Learn more about how PCM results from individual wind projects are used to estimate collision risk and risk factors at operational wind energy projects.

Habitat studies involve application of GIS and use data collected in Tier 3 and Tier 4b, and/or published information. See the Service’s Land-based Wind Energy Guidelines, pp. 40-42, for a more detailed description of the questions to be answered and the methods and metrics to be used in assessing direct and indirect impacts of habitat loss, degradation, and fragmentation (Tier 4b studies).

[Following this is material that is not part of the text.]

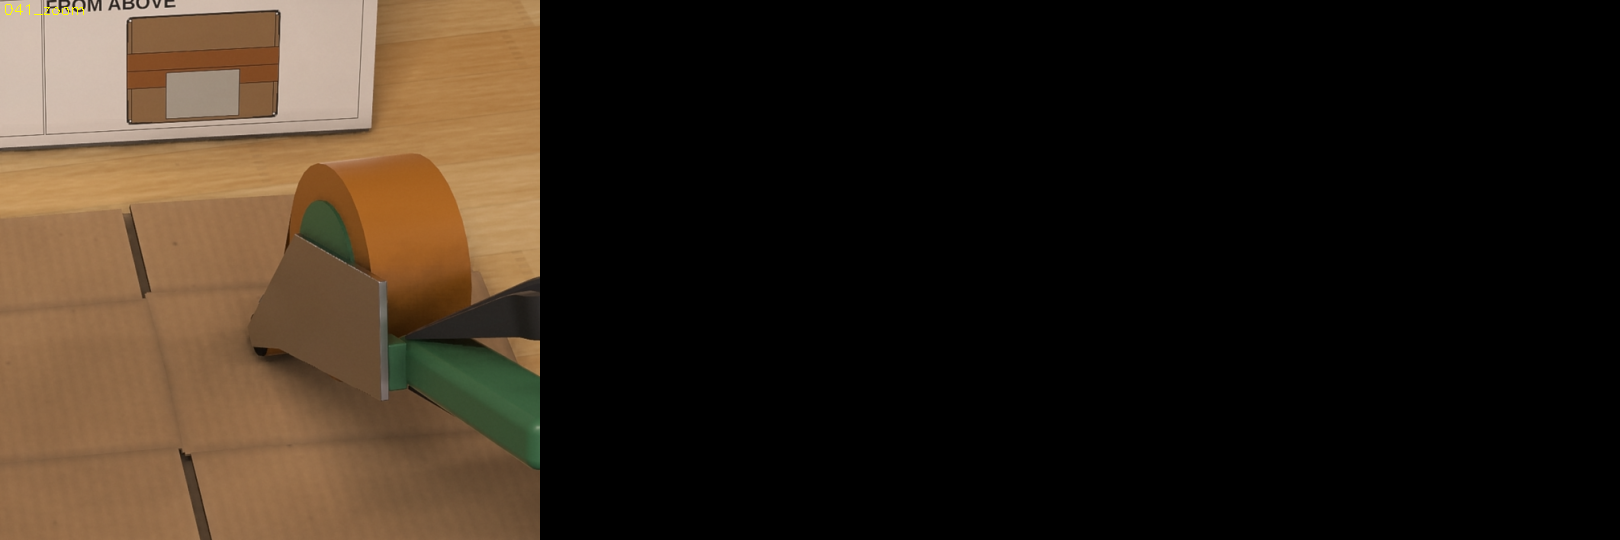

Learn more about what we’ve learned about habitat-related risk and risk factors from wind energy development.

Tier 5 – Additional studies. If warranted based on Tier 4 study outcomes, additional studies may be performed to further understand any significant impacts, improve mitigation efforts, or assess potential population-level impacts. Most wind projects do not proceed to Tier 5 studies – instead, the Service may encourage developers to participate in non-project-specific collaborative research studies or studies on an experimental mitigation technique, such as differences in turbine cut-in speed to reduce bat fatalities, but this is beyond the scope of Tier 5 studies.